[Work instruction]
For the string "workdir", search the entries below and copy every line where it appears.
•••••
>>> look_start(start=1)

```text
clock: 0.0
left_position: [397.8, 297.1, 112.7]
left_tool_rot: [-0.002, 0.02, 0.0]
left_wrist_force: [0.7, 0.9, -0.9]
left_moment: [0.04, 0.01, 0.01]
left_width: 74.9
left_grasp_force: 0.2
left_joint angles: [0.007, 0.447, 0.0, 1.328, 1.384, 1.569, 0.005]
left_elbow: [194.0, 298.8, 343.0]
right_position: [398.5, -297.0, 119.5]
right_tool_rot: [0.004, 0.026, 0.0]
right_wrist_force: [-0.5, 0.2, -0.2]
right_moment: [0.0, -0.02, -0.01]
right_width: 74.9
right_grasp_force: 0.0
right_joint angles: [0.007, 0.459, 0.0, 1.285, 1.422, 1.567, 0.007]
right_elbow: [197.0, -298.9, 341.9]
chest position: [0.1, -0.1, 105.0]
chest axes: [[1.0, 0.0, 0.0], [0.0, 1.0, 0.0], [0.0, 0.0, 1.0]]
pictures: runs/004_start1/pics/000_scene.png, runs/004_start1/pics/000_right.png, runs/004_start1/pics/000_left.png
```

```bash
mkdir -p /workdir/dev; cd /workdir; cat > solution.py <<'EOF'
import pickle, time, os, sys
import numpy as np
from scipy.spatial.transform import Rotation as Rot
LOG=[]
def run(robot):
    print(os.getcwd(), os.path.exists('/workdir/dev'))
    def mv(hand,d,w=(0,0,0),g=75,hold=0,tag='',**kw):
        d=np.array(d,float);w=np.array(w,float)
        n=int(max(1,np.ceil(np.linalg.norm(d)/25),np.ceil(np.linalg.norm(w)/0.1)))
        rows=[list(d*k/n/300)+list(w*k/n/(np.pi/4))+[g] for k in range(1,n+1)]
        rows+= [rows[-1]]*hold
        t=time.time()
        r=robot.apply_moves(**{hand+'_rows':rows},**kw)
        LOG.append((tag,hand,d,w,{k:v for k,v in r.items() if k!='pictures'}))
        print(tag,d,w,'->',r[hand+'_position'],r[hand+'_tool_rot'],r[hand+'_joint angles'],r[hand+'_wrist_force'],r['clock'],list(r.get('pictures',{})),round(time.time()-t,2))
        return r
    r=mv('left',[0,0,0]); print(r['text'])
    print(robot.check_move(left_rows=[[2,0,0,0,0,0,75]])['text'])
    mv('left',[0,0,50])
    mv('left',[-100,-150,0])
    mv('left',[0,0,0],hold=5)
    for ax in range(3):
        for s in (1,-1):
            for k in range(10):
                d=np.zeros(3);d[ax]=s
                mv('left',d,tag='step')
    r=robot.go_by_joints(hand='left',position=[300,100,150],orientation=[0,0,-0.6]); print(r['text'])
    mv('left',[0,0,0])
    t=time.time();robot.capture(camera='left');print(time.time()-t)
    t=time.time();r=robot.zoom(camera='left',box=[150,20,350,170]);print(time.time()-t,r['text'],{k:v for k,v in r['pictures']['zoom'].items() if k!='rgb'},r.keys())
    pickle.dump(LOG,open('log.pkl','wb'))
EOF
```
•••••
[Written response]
mkdir -p /workdir/dev; cd /workdir; cat > solution.py <<'EOF'
    print(os.getcwd(), os.path.exists('/workdir/dev'))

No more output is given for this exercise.